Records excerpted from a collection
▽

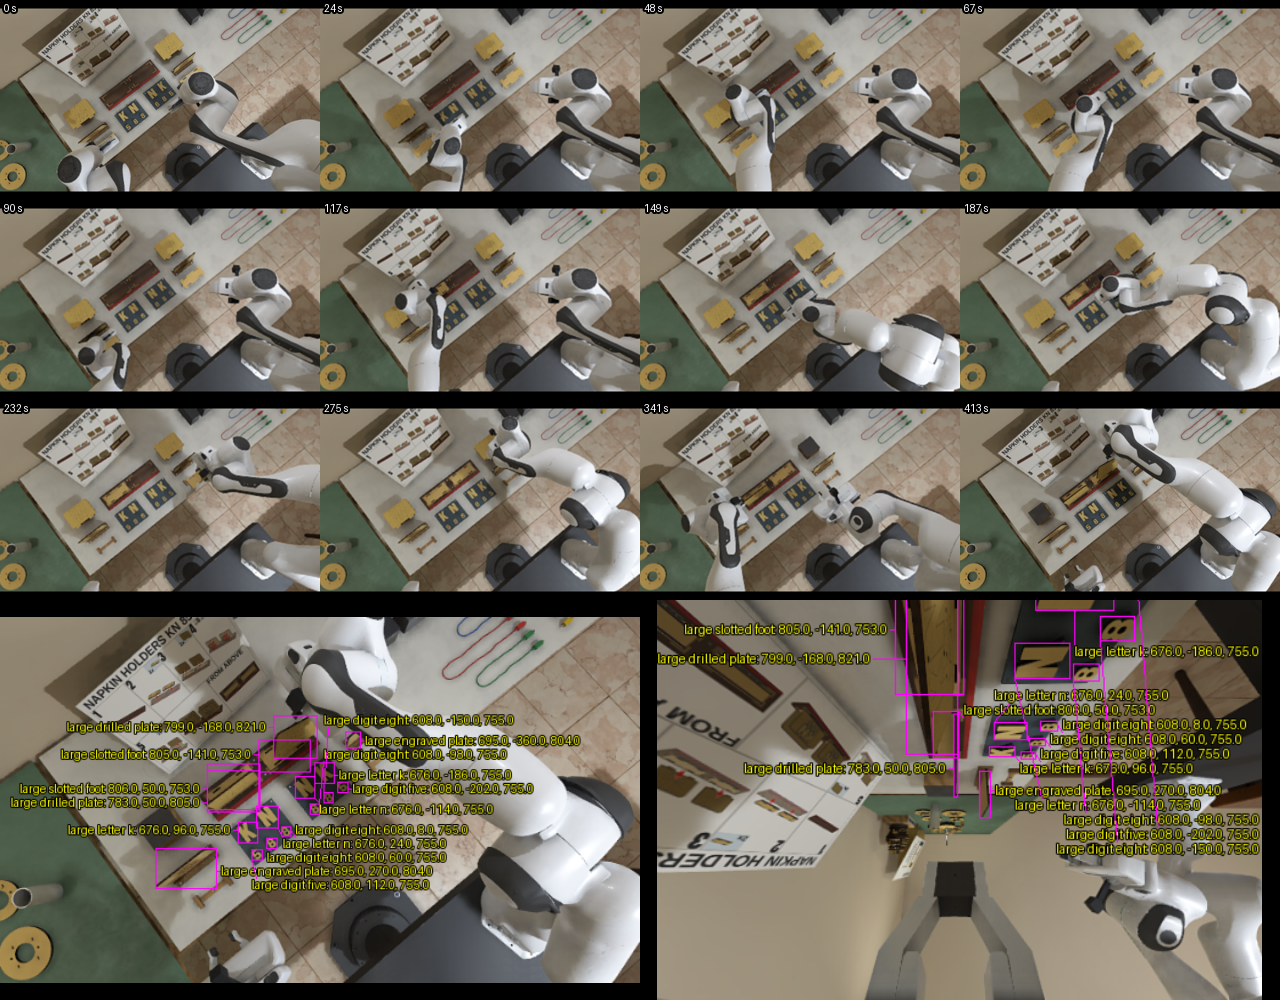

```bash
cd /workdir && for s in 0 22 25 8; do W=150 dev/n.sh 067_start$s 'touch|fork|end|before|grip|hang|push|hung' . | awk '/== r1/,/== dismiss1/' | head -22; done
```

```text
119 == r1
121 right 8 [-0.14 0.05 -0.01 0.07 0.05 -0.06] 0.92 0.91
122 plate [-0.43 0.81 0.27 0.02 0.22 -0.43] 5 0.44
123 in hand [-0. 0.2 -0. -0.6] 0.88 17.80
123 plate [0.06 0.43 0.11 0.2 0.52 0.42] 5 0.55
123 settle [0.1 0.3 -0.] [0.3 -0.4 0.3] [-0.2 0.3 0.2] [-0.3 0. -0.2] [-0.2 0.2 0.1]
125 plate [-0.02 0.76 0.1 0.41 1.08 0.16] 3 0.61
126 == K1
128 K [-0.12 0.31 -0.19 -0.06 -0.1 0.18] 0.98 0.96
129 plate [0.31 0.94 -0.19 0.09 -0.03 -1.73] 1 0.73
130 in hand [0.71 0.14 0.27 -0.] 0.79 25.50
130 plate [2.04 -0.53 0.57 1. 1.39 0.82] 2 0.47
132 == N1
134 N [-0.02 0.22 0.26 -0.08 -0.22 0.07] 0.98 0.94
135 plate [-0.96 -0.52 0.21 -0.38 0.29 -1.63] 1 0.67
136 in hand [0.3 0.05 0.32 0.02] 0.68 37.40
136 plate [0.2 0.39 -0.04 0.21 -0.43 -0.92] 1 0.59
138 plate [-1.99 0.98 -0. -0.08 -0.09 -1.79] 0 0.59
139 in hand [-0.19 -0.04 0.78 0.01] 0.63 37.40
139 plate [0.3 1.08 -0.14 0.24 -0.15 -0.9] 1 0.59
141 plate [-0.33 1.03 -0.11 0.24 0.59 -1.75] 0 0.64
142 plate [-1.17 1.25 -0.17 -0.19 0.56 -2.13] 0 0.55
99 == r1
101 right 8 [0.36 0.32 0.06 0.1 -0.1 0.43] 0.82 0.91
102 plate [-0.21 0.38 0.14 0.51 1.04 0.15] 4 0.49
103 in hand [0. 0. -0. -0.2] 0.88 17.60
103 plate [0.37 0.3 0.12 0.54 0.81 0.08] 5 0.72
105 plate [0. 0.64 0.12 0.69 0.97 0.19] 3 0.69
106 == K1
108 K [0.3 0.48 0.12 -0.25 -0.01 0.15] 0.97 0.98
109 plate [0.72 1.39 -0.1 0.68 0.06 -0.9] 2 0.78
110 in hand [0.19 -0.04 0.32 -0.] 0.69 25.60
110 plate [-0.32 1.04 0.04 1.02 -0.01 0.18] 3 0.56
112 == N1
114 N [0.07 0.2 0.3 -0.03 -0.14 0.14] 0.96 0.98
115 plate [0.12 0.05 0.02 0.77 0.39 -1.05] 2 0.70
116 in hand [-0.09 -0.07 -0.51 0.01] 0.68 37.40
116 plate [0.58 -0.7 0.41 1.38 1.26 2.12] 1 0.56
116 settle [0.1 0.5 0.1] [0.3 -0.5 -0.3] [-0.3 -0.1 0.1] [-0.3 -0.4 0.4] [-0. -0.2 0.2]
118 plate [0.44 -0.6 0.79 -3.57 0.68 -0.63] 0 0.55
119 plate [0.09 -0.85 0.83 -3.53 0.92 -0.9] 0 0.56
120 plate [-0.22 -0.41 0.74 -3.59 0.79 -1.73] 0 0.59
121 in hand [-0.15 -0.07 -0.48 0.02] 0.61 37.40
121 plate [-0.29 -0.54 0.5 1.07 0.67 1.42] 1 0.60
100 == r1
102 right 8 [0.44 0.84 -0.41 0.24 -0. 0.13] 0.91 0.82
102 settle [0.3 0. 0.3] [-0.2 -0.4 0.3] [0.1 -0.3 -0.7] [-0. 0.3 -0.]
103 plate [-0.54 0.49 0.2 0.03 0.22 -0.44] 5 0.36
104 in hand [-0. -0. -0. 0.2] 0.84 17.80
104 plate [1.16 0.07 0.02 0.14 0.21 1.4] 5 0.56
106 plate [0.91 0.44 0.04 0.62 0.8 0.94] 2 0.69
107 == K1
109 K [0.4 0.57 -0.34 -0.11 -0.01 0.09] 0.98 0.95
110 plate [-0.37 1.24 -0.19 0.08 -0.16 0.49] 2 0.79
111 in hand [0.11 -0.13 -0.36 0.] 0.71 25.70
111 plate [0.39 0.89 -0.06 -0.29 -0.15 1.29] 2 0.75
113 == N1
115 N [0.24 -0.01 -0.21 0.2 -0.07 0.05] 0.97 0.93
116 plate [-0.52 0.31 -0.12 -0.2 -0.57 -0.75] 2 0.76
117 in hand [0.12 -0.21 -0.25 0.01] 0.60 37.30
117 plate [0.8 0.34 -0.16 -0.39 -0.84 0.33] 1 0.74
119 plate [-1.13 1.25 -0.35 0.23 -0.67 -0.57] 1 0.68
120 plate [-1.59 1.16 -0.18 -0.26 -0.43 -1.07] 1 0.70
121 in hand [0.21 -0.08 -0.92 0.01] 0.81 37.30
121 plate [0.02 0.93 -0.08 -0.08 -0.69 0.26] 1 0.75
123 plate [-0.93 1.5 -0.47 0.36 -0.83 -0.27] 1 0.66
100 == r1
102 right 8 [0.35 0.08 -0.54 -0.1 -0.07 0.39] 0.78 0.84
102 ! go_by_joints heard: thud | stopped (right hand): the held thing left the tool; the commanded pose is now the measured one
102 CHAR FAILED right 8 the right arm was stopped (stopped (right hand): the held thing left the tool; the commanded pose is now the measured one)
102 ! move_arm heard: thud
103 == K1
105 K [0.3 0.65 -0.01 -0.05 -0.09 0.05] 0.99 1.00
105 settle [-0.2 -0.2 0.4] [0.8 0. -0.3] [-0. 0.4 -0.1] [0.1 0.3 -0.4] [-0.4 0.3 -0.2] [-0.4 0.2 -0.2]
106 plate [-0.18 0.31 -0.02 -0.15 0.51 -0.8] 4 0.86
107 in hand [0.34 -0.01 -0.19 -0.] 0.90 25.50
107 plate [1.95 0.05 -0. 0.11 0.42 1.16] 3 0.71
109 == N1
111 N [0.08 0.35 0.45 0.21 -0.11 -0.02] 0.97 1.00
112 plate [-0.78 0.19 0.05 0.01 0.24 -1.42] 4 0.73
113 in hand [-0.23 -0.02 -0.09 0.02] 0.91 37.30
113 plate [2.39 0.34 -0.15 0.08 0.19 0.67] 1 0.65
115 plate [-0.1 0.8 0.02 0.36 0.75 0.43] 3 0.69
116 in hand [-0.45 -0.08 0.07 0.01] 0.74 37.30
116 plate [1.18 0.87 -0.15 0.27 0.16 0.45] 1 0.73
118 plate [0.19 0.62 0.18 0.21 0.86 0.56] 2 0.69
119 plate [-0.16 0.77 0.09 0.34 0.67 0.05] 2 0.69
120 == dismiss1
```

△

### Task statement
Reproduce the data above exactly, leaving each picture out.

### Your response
```bash
cd /workdir && for s in 0 22 25 8; do W=150 dev/n.sh 067_start$s 'touch|fork|end|before|grip|hang|push|hung' . | awk '/== r1/,/== dismiss1/' | head -22; done
```

```text
119 == r1
121 right 8 [-0.14 0.05 -0.01 0.07 0.05 -0.06] 0.92 0.91
122 plate [-0.43 0.81 0.27 0.02 0.22 -0.43] 5 0.44
123 in hand [-0. 0.2 -0. -0.6] 0.88 17.80
123 plate [0.06 0.43 0.11 0.2 0.52 0.42] 5 0.55
123 settle [0.1 0.3 -0.] [0.3 -0.4 0.3] [-0.2 0.3 0.2] [-0.3 0. -0.2] [-0.2 0.2 0.1]
125 plate [-0.02 0.76 0.1 0.41 1.08 0.16] 3 0.61
126 == K1
128 K [-0.12 0.31 -0.19 -0.06 -0.1 0.18] 0.98 0.96
129 plate [0.31 0.94 -0.19 0.09 -0.03 -1.73] 1 0.73
130 in hand [0.71 0.14 0.27 -0.] 0.79 25.50
130 plate [2.04 -0.53 0.57 1. 1.39 0.82] 2 0.47
132 == N1
134 N [-0.02 0.22 0.26 -0.08 -0.22 0.07] 0.98 0.94
135 plate [-0.96 -0.52 0.21 -0.38 0.29 -1.63] 1 0.67
136 in hand [0.3 0.05 0.32 0.02] 0.68 37.40
136 plate [0.2 0.39 -0.04 0.21 -0.43 -0.92] 1 0.59
138 plate [-1.99 0.98 -0. -0.08 -0.09 -1.79] 0 0.59
139 in hand [-0.19 -0.04 0.78 0.01] 0.63 37.40
139 plate [0.3 1.08 -0.14 0.24 -0.15 -0.9] 1 0.59
141 plate [-0.33 1.03 -0.11 0.24 0.59 -1.75] 0 0.64
142 plate [-1.17 1.25 -0.17 -0.19 0.56 -2.13] 0 0.55
99 == r1
101 right 8 [0.36 0.32 0.06 0.1 -0.1 0.43] 0.82 0.91
102 plate [-0.21 0.38 0.14 0.51 1.04 0.15] 4 0.49
103 in hand [0. 0. -0. -0.2] 0.88 17.60
103 plate [0.37 0.3 0.12 0.54 0.81 0.08] 5 0.72
105 plate [0. 0.64 0.12 0.69 0.97 0.19] 3 0.69
106 == K1
108 K [0.3 0.48 0.12 -0.25 -0.01 0.15] 0.97 0.98
109 plate [0.72 1.39 -0.1 0.68 0.06 -0.9] 2 0.78
110 in hand [0.19 -0.04 0.32 -0.] 0.69 25.60
110 plate [-0.32 1.04 0.04 1.02 -0.01 0.18] 3 0.56
112 == N1
114 N [0.07 0.2 0.3 -0.03 -0.14 0.14] 0.96 0.98
115 plate [0.12 0.05 0.02 0.77 0.39 -1.05] 2 0.70
116 in hand [-0.09 -0.07 -0.51 0.01] 0.68 37.40
116 plate [0.58 -0.7 0.41 1.38 1.26 2.12] 1 0.56
116 settle [0.1 0.5 0.1] [0.3 -0.5 -0.3] [-0.3 -0.1 0.1] [-0.3 -0.4 0.4] [-0. -0.2 0.2]
118 plate [0.44 -0.6 0.79 -3.57 0.68 -0.63] 0 0.55
119 plate [0.09 -0.85 0.83 -3.53 0.92 -0.9] 0 0.56
120 plate [-0.22 -0.41 0.74 -3.59 0.79 -1.73] 0 0.59
121 in hand [-0.15 -0.07 -0.48 0.02] 0.61 37.40
121 plate [-0.29 -0.54 0.5 1.07 0.67 1.42] 1 0.60
100 == r1
102 right 8 [0.44 0.84 -0.41 0.24 -0. 0.13] 0.91 0.82
102 settle [0.3 0. 0.3] [-0.2 -0.4 0.3] [0.1 -0.3 -0.7] [-0. 0.3 -0.]
103 plate [-0.54 0.49 0.2 0.03 0.22 -0.44] 5 0.36
104 in hand [-0. -0. -0. 0.2] 0.84 17.80
104 plate [1.16 0.07 0.02 0.14 0.21 1.4] 5 0.56
106 plate [0.91 0.44 0.04 0.62 0.8 0.94] 2 0.69
107 == K1
109 K [0.4 0.57 -0.34 -0.11 -0.01 0.09] 0.98 0.95
110 plate [-0.37 1.24 -0.19 0.08 -0.16 0.49] 2 0.79
111 in hand [0.11 -0.13 -0.36 0.] 0.71 25.70
111 plate [0.39 0.89 -0.06 -0.29 -0.15 1.29] 2 0.75
113 == N1
115 N [0.24 -0.01 -0.21 0.2 -0.07 0.05] 0.97 0.93
116 plate [-0.52 0.31 -0.12 -0.2 -0.57 -0.75] 2 0.76
117 in hand [0.12 -0.21 -0.25 0.01] 0.60 37.30
117 plate [0.8 0.34 -0.16 -0.39 -0.84 0.33] 1 0.74
119 plate [-1.13 1.25 -0.35 0.23 -0.67 -0.57] 1 0.68
120 plate [-1.59 1.16 -0.18 -0.26 -0.43 -1.07] 1 0.70
121 in hand [0.21 -0.08 -0.92 0.01] 0.81 37.30
121 plate [0.02 0.93 -0.08 -0.08 -0.69 0.26] 1 0.75
123 plate [-0.93 1.5 -0.47 0.36 -0.83 -0.27] 1 0.66
100 == r1
102 right 8 [0.35 0.08 -0.54 -0.1 -0.07 0.39] 0.78 0.84
102 ! go_by_joints heard: thud | stopped (right hand): the held thing left the tool; the commanded pose is now the measured one
102 CHAR FAILED right 8 the right arm was stopped (stopped (right hand): the held thing left the tool; the commanded pose is now the measured one)
102 ! move_arm heard: thud
103 == K1
105 K [0.3 0.65 -0.01 -0.05 -0.09 0.05] 0.99 1.00
105 settle [-0.2 -0.2 0.4] [0.8 0. -0.3] [-0. 0.4 -0.1] [0.1 0.3 -0.4] [-0.4 0.3 -0.2] [-0.4 0.2 -0.2]
106 plate [-0.18 0.31 -0.02 -0.15 0.51 -0.8] 4 0.86
107 in hand [0.34 -0.01 -0.19 -0.] 0.90 25.50
107 plate [1.95 0.05 -0. 0.11 0.42 1.16] 3 0.71
109 == N1
111 N [0.08 0.35 0.45 0.21 -0.11 -0.02] 0.97 1.00
112 plate [-0.78 0.19 0.05 0.01 0.24 -1.42] 4 0.73
113 in hand [-0.23 -0.02 -0.09 0.02] 0.91 37.30
113 plate [2.39 0.34 -0.15 0.08 0.19 0.67] 1 0.65
115 plate [-0.1 0.8 0.02 0.36 0.75 0.43] 3 0.69
116 in hand [-0.45 -0.08 0.07 0.01] 0.74 37.30
116 plate [1.18 0.87 -0.15 0.27 0.16 0.45] 1 0.73
118 plate [0.19 0.62 0.18 0.21 0.86 0.56] 2 0.69
119 plate [-0.16 0.77 0.09 0.34 0.67 0.05] 2 0.69
120 == dismiss1
```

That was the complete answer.